Generally qualified high-quality silicone silicone has excellent heat resistance, cold resistance, dielectric property, ozone resistance and atmospheric aging resistance. The outstanding performance of silicone rubber is that it can be used for a long time at -60℃ to +250℃.

Heat resistance:Organic silicone sealing ring has better heat resistance than ordinary rubber. After testing, it can be used almost forever under the high temperature environment of 150℃ without performance change. It can be used continuously for 10000 hours under the environment of 200℃. Therefore, it is widely used in electrical equipment with high temperature environment requirements. For example: super capacitors for new energy vehicles, shockproof gaskets for high-voltage equipment, etc.

Cold resistance:Ordinary rubber has lost its own characteristics at minus 20℃~30℃, while organic silica gel still has good elasticity at minus 60℃70℃. Some organic silica gel sealing rings made with special formula can also withstand the test of extremely low temperature environment, such as low temperature sealing ring.

It is recommended to use most of the products that are not diluted by hydrogen and silica gel.

Thermal conductive silicone grease is a thermal conductive organic silicone grease composite made of organic silicone as raw material and excellent thermal conductive materials. The thermal conductive silicone grease is almost never solidified and can be kept in good condition for a long time at the temperature of -50℃ to 230℃. It not only has excellent electrical insulation, but also has excellent thermal conductivity.

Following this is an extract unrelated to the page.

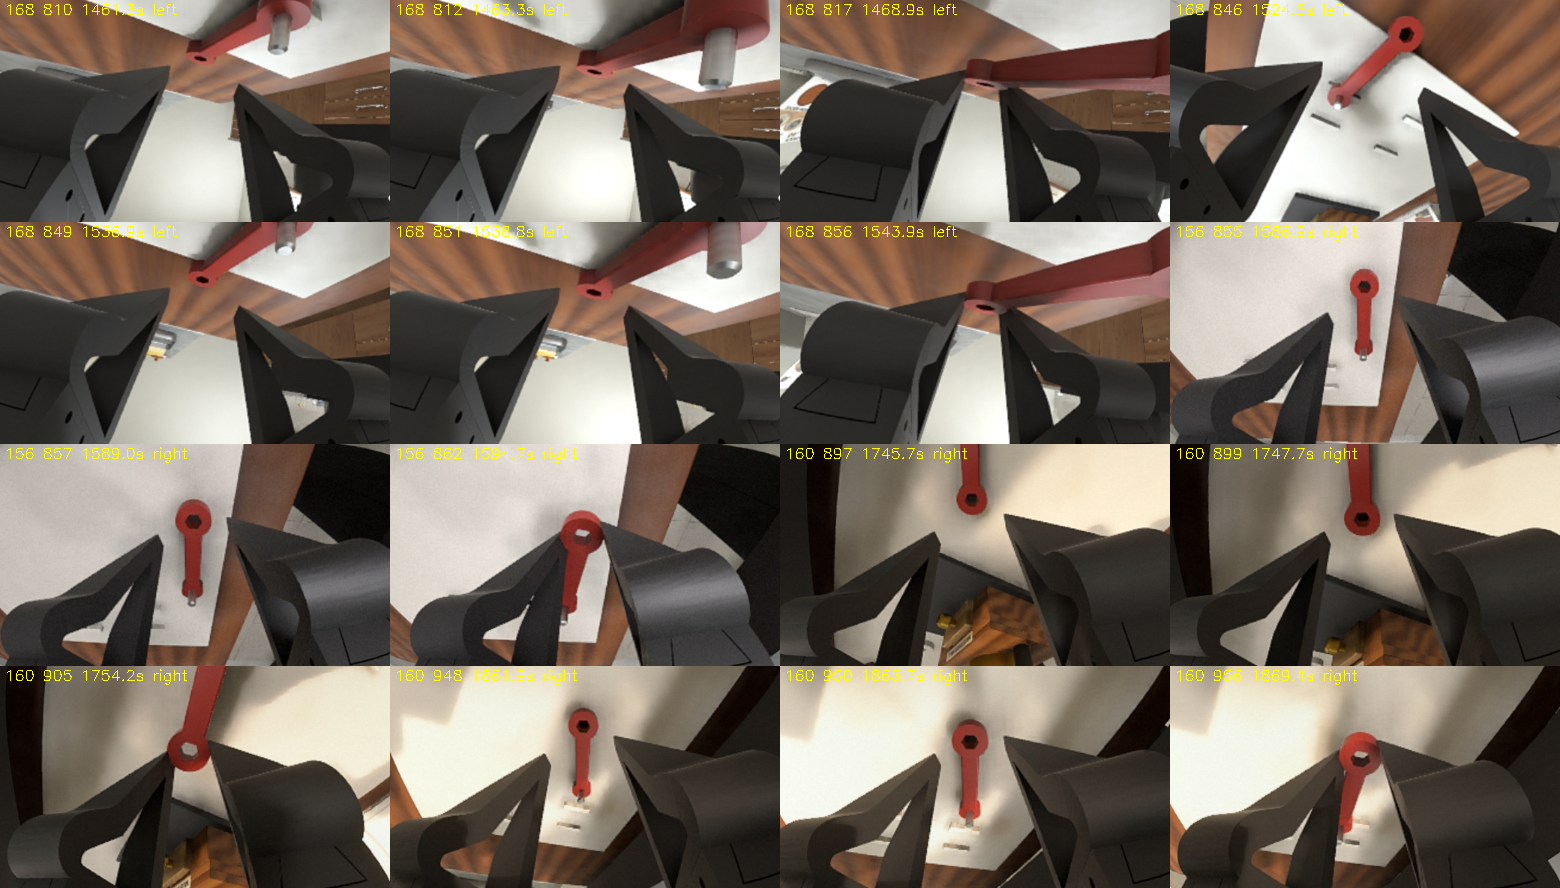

At the same time, it also has the properties of low freeness, high and low temperature resistance, water resistance, climate aging resistance and so on.

At present, thermal conductive silicone grease is widely coated in various electronic products, and there are various brands and materials of thermal conductive silicone grease on the market. How can we judge the performance of thermal conductive silicone grease?

1. Thermal conductivity:

This parameter is one of the important indexes to judge the performance of thermal conductive silicone grease. It refers to the heat transferred by the material (1m thick) with a surface temperature difference of 1°C (k,°C) on both sides through an area of 1 square meter under the condition of stable heat transfer“ λ” Indicates that the unit is watt/meter · degree (w/m·K, where "K" can be replaced by ℃). The higher the thermal conductivity, the better the performance of silicone grease. Of course, the price is more expensive.

2. Thermal resistance:

Thermal resistance is a comprehensive parameter reflecting the ability to prevent heat transfer. In the engineering application of heat transfer, in order to meet the requirements of production process, the heat transfer can be strengthened by reducing the thermal resistance, or the heat transfer can be restrained by increasing the thermal resistance. In thermal conductive silicone grease, the product with smaller thermal resistance has better heat transfer effect.

3. Solid content:

In thermal conductive silicone grease, this coefficient refers to the mass percentage of the remaining part in the total amount after drying silicone grease under specified conditions. In fact, it is more accurate to call it "nonvolatile solid content". The higher the solid content, the higher the viscosity of silicone grease and the harder it feels.

4. Oil content:

Generally speaking, the lower the oil content of the thermal conductive silicone grease, the better, because the silicone grease with high oil content will separate some grease after storing for a long time, which will hinder the heat conduction to a certain extent. Therefore, when replacing the thermal conductive silicone grease, we need to remove the grease separated from the silicone grease first to prevent the performance of the thermal conductive silicone grease from declining.